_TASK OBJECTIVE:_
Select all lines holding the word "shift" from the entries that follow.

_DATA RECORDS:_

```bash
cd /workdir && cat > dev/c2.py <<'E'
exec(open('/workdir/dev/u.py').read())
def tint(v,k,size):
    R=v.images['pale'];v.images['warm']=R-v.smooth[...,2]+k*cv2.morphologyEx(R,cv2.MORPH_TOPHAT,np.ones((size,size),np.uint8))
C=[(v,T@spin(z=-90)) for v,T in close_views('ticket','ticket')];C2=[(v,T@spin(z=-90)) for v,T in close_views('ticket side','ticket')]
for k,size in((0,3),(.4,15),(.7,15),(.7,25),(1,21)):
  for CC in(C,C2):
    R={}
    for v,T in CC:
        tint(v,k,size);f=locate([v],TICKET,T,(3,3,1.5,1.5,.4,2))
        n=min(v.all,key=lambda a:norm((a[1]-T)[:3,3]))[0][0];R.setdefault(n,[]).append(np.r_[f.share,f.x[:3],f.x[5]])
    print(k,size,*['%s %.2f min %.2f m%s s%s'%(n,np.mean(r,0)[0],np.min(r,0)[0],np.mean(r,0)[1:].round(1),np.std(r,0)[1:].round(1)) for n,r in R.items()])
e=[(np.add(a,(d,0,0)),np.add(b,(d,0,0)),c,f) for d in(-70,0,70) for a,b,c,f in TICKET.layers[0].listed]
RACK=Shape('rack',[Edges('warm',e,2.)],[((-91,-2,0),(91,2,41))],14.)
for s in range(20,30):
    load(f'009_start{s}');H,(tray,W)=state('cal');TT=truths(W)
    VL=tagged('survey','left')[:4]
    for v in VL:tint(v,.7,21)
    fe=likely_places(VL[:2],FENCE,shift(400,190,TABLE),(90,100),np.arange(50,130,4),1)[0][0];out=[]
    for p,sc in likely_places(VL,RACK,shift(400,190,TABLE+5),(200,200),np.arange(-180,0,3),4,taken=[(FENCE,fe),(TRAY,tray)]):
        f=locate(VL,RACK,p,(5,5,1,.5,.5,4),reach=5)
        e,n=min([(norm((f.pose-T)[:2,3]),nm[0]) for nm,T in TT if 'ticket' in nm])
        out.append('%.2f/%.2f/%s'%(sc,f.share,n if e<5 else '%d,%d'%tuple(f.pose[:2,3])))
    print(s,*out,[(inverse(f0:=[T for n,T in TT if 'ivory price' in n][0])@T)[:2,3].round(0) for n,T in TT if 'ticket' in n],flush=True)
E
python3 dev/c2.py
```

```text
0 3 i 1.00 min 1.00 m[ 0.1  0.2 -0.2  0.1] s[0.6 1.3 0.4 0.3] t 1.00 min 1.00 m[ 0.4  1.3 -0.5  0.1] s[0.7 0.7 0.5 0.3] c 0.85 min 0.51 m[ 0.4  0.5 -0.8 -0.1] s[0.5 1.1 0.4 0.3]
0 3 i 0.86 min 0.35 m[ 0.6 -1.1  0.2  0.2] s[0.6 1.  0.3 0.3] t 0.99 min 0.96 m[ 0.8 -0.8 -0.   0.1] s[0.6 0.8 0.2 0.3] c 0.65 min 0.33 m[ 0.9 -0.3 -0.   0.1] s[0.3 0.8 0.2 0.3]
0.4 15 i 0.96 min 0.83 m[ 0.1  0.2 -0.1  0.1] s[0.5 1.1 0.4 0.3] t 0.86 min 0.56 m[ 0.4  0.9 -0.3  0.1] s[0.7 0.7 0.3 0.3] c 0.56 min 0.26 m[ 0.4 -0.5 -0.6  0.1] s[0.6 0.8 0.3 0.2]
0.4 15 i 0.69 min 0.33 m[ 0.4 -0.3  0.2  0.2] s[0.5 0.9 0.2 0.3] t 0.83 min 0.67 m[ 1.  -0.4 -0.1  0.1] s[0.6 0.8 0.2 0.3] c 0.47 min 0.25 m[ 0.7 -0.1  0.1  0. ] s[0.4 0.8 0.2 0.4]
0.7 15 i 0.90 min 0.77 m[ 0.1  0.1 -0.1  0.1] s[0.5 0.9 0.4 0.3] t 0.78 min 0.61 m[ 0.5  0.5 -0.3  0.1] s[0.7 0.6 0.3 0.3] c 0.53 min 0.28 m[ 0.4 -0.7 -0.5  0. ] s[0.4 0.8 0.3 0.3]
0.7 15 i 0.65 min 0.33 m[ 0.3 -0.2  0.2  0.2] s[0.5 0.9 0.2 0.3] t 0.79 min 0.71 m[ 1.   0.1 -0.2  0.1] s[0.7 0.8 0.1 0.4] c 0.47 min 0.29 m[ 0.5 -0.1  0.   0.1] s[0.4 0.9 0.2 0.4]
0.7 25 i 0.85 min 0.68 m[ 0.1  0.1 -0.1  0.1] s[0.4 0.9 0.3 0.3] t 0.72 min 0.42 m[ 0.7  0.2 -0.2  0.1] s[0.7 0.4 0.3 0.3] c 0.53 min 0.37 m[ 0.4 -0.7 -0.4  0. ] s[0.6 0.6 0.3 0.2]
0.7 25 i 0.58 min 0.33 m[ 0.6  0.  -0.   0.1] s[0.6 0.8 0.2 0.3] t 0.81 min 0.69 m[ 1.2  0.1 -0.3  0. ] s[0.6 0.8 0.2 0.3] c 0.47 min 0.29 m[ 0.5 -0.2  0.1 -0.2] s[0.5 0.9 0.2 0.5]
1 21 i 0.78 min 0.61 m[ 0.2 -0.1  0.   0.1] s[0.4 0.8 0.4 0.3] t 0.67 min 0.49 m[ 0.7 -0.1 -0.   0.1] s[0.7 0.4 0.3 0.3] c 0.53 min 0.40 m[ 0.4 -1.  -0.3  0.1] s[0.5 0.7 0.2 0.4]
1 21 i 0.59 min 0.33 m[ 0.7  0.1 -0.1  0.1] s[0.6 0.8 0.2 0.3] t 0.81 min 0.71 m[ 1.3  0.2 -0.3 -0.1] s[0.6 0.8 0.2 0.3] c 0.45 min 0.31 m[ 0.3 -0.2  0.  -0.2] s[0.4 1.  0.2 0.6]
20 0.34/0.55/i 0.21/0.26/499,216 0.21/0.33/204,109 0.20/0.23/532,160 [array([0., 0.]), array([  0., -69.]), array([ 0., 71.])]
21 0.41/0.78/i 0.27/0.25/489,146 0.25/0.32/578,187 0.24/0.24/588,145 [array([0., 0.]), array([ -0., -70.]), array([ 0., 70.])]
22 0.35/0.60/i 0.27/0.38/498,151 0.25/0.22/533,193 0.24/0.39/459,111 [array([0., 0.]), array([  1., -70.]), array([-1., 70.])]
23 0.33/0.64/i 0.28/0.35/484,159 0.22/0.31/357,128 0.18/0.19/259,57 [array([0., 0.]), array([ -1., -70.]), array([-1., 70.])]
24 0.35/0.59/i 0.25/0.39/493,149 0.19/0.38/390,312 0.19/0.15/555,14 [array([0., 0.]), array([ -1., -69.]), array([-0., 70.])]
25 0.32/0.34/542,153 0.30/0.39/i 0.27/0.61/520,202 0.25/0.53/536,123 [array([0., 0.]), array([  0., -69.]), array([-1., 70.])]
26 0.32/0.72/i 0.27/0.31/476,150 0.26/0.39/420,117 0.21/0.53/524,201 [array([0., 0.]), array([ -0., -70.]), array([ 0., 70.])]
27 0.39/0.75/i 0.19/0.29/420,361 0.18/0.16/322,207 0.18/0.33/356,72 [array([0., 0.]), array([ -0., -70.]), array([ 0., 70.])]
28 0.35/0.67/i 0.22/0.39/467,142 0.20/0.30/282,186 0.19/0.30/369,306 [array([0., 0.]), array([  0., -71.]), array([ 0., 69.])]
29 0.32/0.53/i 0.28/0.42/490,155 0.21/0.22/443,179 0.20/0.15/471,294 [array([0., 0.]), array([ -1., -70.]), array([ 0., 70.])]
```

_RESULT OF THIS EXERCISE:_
    fe=likely_places(VL[:2],FENCE,shift(400,190,TABLE),(90,100),np.arange(50,130,4),1)[0][0];out=[]
    for p,sc in likely_places(VL,RACK,shift(400,190,TABLE+5),(200,200),np.arange(-180,0,3),4,taken=[(FENCE,fe),(TRAY,tray)]):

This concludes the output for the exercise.